Friday, 16 August 2019


I finally got to visit
the Elbphilharmonie in Hamburg.
The spire of Nikolaikirche, a remnant of
the fire-bombing of Hamburg in 1943.

Thursday 23 August 2018


Are there such things as “justly neglected” classics? Austrian pianist Ingrid Marsoner’s programme looked interesting on paper, but on reality came off like a damp squib. She is certainly not a bad pianist, but her selections paled alongside those that came before and after. Anselm Huttebrenner was a good friend of Schubert’s, and his Geisterszenen (Ghost Scenes) was intermittently interesting with its supposedly spectral sound effects, of things that go bump in the night, the sort of things which made Alkan’s music fascinating. 

Hummel’s Rondo-Fantasy is not the same Rondo Favorita that had become quite popular among pianists but something less captivating, while his Fantasy on Mozart’s Non Piu Andrai (from The Marriage of Figaro) was merely a note-spinner, obviously churned out for fiscal rather than artistic reasons.

Rachmaninov’s Etudes-tableaux are hardly rarities. Marsoner played the G minor and E flat minor numbers from Op.33 well but made a complete hash of the elusive D minor etude from Op.39. As for Robert Fuchs’ First Sonata, one listen in a lifetime would be enough. Its thin thematic material, which one is seriously challenged to remember, and an idiom no more advanced than Schubert (long dead by 1877 when it was conceived) made this a lead balloon. On wonders what an 80-year-old Schubert would have thought of that. Marsoner’s encore, thankfully by Schubert, his Klavierstuck in E flat minor (from the late D.946 trilogy), was the best music of the whole evening. And she played it like she knew that as a fact.

A day trip took me to the town of Tonder,
just across the border in Denmark.
The historic water tower is now part of the
Tonder-South Jutland Museum.

Friday 24 August 2018


The Brit Simon Callaghan was one of three Young Explorers in the 2016 festival, and has now “graduated” to play in a main event recital. His programme truly qualifies to rarity status, so rare that a page-turner was required for all three works. Honestly, I have never heard of John Francis Barnett (1837-1916, a Briton) or Jean-Louis Nicode (1853-1919, a Prussian despite his French name) but on account of Callaghan’s excellent and passionate performances, the need to hear their works again borders on fairly urgent.

There was nothing English about Barnett’s Sonata in E minor (published in 1895), except that it may have been heard in some turn-of-the-century English drawing room. Mendelssohn and Schumann-like is closer to the mark, with lots of notes but very pleasant, and almost too gentrified. Its finale was a Saltarello ed Intermezzo, and that is as much a tribute to both Germans as one could get. 

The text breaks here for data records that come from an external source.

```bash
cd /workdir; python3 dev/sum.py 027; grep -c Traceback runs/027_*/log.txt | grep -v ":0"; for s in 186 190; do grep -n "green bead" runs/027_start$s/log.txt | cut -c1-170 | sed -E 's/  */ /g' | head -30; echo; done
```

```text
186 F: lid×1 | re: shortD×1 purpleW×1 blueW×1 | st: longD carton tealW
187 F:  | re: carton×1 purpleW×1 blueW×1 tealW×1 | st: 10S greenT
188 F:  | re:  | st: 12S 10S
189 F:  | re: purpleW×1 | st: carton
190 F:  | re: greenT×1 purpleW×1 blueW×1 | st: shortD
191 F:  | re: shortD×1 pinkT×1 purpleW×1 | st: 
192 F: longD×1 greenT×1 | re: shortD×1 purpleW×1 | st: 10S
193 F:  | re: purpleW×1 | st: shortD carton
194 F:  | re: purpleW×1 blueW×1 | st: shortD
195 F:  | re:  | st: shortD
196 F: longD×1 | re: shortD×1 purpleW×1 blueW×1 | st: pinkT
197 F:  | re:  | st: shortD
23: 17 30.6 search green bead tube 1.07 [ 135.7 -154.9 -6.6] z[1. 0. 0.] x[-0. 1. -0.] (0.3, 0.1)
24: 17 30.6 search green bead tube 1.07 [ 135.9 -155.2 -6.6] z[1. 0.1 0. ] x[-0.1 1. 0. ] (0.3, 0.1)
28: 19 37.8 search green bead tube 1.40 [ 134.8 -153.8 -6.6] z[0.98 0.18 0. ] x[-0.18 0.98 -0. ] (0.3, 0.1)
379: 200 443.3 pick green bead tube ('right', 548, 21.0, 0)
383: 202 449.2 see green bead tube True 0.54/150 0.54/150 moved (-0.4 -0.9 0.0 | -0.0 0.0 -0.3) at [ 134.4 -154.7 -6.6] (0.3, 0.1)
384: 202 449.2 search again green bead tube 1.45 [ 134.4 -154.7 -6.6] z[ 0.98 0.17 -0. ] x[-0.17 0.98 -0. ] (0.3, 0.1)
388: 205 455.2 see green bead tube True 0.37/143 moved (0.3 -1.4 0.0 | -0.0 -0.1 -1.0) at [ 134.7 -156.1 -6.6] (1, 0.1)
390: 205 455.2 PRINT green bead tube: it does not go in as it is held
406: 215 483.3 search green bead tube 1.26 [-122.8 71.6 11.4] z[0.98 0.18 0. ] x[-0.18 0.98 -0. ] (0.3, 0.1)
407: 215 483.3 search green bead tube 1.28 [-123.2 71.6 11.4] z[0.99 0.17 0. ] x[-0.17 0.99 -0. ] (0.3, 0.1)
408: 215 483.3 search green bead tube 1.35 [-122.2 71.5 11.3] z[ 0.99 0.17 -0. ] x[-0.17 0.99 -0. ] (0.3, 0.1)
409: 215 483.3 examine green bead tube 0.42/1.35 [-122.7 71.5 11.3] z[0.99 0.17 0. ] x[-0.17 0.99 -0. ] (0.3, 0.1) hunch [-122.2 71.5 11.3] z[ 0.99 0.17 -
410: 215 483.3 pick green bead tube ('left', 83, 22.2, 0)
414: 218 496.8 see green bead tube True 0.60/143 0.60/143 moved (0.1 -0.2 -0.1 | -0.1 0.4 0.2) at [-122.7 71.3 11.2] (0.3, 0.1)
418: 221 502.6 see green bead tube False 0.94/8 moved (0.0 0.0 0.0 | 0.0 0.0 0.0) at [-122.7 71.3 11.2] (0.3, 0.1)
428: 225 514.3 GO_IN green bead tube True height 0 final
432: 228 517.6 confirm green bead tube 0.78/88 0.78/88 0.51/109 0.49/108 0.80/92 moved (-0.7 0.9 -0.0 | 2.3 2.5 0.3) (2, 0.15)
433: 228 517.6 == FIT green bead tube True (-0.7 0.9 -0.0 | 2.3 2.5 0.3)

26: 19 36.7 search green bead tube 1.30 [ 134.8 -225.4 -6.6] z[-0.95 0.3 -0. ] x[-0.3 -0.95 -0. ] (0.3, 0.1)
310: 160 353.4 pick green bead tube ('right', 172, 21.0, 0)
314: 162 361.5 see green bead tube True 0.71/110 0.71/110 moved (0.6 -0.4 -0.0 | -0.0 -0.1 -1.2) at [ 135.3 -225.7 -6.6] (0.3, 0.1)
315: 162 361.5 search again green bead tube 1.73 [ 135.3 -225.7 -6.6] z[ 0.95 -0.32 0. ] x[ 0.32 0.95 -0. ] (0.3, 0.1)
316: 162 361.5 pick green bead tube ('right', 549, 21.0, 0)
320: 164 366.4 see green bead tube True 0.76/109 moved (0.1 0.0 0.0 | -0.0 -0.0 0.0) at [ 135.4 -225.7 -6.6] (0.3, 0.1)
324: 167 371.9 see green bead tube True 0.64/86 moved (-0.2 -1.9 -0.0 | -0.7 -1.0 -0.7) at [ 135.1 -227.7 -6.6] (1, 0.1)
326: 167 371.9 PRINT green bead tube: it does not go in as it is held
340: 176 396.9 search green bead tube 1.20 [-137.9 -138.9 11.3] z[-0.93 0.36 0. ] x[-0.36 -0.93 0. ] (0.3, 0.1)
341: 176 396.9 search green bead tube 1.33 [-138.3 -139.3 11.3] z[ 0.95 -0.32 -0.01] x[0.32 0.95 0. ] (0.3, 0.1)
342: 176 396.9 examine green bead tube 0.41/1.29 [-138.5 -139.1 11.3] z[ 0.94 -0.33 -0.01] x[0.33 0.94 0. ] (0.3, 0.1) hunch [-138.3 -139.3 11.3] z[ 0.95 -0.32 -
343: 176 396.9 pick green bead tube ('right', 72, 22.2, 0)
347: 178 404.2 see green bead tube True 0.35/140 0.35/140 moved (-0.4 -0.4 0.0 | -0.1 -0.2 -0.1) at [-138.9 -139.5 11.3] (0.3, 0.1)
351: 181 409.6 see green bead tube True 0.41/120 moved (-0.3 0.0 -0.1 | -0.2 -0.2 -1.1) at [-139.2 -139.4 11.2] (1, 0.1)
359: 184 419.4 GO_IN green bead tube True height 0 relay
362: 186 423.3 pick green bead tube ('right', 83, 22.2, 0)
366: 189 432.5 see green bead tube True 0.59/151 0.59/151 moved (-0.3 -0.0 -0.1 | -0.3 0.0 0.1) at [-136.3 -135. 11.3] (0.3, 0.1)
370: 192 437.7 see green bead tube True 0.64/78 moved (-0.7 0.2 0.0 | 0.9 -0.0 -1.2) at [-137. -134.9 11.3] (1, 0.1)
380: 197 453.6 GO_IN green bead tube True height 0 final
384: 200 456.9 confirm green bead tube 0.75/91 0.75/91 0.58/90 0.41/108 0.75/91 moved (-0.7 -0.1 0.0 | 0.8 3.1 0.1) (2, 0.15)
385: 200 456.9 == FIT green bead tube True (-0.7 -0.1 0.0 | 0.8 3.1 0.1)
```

Nicode’s Six Fantasy Pieces Op.6 (1876) are subtitled Andenken an Robert Schumann (Memories of R.S.), and its first piece shouts Kreisleriana at the outset. Their lengths, running to over half an hour, suggests these could be Nouvelles Novelettes. Every Schumannism thought possible is recycled here. Imitation is the sincerest form of flattery. Is this a tribute or mere pastiche? His four encores: three short movements from Nicode’s Ein Liebesleben (A Life of Love) and the first piece from Schumann’s Kinderszenen, naturally.

In between was K.S.Sorabji’s Le jardin parfume (The Perfumed Garden), almost 20 minutes of nocturnal bliss and stupor. It is one of those pieces played pianissimo throughout, meandering, without apparent development and seemingly without end. By not knowing what to expect, impatience will built up, and by the umpteenth time one thinks “Enough!”, it actually concludes. Maybe Sorabji needed to go to the men’s room. A point of note, Kun Woo Paik performed this at the 2005 Singapore International Piano Festival, some 13 years before Husum!